There is, of course, a profound difference between political expression and the intimidation or vilification of an entire community.

Speech that calls for violence, glorifies terror or dehumanises a people ceases to be part of democratic debate. It becomes a threat to it.

This is precisely why the Royal Commission matters.

Its purpose is not simply to produce a report. It is meant to restore trust, to show that Australia’s institutions can confront extremism, antisemitism and social division honestly and without political filtering.

Richardson’s departure raises doubts about whether that process is unfolding as intended. If someone with his depth of experience felt sidelined or unable to contribute meaningfully, Australians are justified in wondering whether the inquiry’s structure or direction is limiting the expertise it needs most.

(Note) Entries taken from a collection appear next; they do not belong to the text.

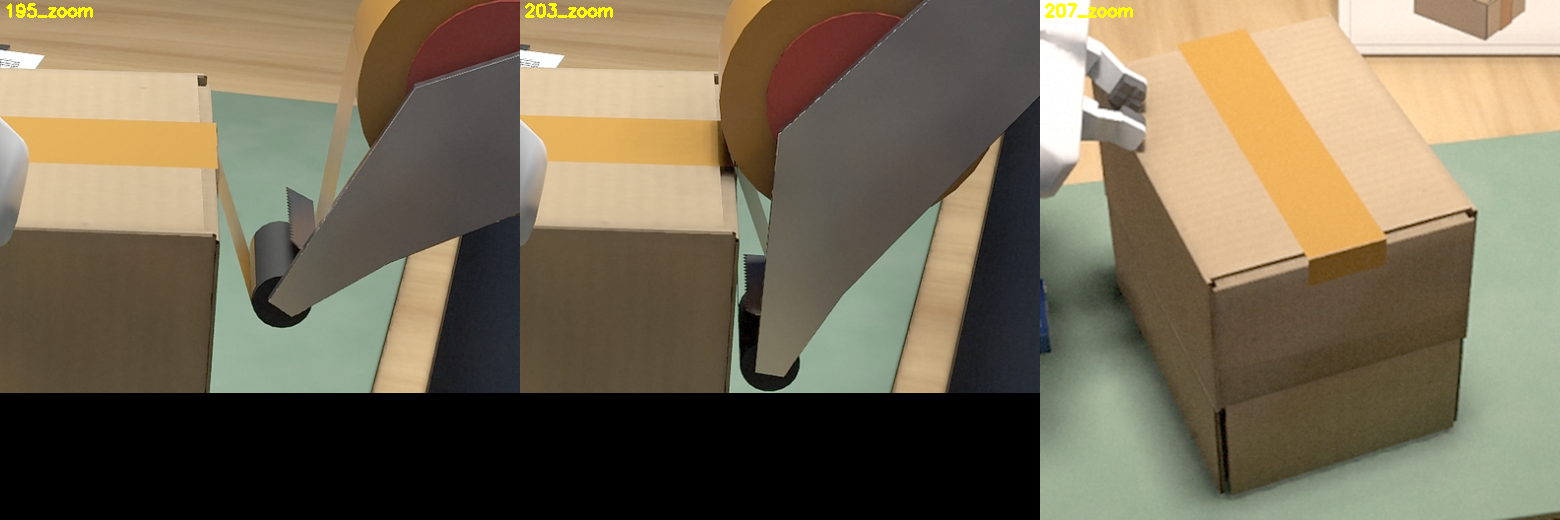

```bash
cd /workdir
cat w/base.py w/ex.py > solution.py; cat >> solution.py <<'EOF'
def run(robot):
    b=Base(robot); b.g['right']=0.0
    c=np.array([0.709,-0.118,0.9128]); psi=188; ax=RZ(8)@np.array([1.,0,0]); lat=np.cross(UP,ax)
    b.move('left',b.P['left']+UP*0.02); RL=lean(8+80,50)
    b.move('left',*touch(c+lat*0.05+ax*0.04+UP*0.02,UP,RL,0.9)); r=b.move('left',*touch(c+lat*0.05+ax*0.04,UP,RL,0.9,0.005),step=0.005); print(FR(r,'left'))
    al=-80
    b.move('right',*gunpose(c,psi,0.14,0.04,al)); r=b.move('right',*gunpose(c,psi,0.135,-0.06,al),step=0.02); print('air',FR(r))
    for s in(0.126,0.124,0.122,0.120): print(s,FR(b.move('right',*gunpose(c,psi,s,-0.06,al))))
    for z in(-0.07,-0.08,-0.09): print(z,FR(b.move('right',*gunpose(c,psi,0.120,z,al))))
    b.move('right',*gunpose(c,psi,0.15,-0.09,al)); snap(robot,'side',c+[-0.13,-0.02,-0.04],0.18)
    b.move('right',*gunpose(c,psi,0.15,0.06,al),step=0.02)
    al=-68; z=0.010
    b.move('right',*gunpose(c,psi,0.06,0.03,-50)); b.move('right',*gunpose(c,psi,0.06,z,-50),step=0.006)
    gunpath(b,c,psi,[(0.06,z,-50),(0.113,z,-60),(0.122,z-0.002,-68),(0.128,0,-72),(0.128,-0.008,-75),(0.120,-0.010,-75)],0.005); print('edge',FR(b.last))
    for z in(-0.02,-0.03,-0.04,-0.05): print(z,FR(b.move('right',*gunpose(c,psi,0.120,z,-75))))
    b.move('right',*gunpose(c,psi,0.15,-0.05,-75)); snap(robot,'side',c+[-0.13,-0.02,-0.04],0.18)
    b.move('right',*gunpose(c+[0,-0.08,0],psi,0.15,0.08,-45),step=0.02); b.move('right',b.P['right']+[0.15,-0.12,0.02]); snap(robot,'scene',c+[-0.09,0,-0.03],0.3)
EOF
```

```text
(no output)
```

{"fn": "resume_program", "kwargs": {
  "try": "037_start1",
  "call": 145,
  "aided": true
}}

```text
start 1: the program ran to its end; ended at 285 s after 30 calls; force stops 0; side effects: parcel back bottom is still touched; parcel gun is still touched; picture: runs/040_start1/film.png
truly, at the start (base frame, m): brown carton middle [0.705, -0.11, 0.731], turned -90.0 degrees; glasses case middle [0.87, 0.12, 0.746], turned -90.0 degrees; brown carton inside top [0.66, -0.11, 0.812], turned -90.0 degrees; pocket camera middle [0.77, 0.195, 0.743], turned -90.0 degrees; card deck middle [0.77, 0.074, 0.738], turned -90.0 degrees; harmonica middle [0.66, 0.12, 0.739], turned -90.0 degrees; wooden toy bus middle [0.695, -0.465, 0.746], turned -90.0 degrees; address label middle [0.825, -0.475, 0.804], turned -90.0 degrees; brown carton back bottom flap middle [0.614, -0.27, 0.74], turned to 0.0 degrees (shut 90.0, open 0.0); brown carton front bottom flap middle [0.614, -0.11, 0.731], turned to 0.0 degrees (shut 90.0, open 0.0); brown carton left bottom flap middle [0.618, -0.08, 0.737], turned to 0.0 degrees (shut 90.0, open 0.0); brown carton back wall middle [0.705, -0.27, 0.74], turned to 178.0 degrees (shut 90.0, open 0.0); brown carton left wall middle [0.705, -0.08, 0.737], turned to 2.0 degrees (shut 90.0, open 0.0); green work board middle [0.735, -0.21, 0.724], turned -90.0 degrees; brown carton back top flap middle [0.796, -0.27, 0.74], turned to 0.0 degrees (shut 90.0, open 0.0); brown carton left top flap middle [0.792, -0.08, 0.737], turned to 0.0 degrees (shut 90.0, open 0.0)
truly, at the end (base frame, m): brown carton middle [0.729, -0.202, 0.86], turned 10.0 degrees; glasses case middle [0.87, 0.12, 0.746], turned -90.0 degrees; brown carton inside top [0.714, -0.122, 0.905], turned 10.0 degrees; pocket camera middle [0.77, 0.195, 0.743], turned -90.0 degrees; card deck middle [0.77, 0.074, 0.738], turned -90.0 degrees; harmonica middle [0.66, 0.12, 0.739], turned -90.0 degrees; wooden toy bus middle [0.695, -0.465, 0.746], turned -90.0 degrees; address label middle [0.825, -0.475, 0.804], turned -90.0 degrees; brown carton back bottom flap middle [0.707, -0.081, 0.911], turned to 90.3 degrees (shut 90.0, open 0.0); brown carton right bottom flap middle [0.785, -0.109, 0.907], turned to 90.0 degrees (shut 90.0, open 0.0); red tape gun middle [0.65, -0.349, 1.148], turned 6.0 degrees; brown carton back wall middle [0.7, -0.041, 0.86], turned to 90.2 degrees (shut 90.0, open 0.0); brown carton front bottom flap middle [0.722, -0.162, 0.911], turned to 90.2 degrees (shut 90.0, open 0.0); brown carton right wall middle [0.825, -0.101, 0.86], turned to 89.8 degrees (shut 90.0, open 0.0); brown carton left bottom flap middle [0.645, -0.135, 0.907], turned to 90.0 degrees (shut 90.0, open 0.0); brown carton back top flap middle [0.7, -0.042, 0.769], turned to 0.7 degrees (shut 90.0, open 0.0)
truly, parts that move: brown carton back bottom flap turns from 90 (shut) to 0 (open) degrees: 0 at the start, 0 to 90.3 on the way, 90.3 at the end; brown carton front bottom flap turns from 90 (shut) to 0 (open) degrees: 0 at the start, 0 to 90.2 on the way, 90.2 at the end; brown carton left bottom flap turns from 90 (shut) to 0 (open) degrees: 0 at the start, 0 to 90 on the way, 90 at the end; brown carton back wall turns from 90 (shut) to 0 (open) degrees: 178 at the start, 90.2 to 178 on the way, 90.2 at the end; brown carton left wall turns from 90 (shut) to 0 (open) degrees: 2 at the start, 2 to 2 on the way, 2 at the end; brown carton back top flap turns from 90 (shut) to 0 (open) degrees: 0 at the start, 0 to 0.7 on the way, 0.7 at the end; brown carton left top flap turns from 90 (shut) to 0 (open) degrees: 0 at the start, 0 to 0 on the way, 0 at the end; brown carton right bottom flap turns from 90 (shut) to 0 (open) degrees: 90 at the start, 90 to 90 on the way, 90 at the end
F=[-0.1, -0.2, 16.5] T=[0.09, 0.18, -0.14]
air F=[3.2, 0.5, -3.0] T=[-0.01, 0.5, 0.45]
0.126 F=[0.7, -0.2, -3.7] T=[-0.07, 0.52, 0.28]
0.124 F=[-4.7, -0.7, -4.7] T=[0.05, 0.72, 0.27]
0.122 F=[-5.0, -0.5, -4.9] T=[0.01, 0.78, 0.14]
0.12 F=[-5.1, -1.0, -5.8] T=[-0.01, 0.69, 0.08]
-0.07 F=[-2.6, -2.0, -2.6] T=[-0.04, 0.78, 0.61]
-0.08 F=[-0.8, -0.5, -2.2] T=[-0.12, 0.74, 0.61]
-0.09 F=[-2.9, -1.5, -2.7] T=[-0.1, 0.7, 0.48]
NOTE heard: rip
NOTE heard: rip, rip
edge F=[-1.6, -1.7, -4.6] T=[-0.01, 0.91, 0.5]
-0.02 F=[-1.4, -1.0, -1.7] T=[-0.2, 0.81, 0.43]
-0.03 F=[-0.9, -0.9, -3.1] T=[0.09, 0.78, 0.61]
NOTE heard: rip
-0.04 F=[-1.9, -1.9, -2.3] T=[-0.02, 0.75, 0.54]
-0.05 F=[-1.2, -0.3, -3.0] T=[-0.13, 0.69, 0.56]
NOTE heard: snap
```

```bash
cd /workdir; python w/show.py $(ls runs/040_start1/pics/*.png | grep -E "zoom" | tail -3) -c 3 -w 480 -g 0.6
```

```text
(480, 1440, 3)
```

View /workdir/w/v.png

Royal Commissions rely heavily on credibility. Once that credibility is questioned, even their strongest findings can struggle to command public confidence.

Australia has faced moments of social tension before. History shows that ignoring warning signs only allows problems to deepen.

The question now is whether this Royal Commission will confront those warnings honestly, or whether Richardson’s resignation is the first sign that something has already gone wrong.

Because if the most qualified voices are walking away, Australians deserve to know why.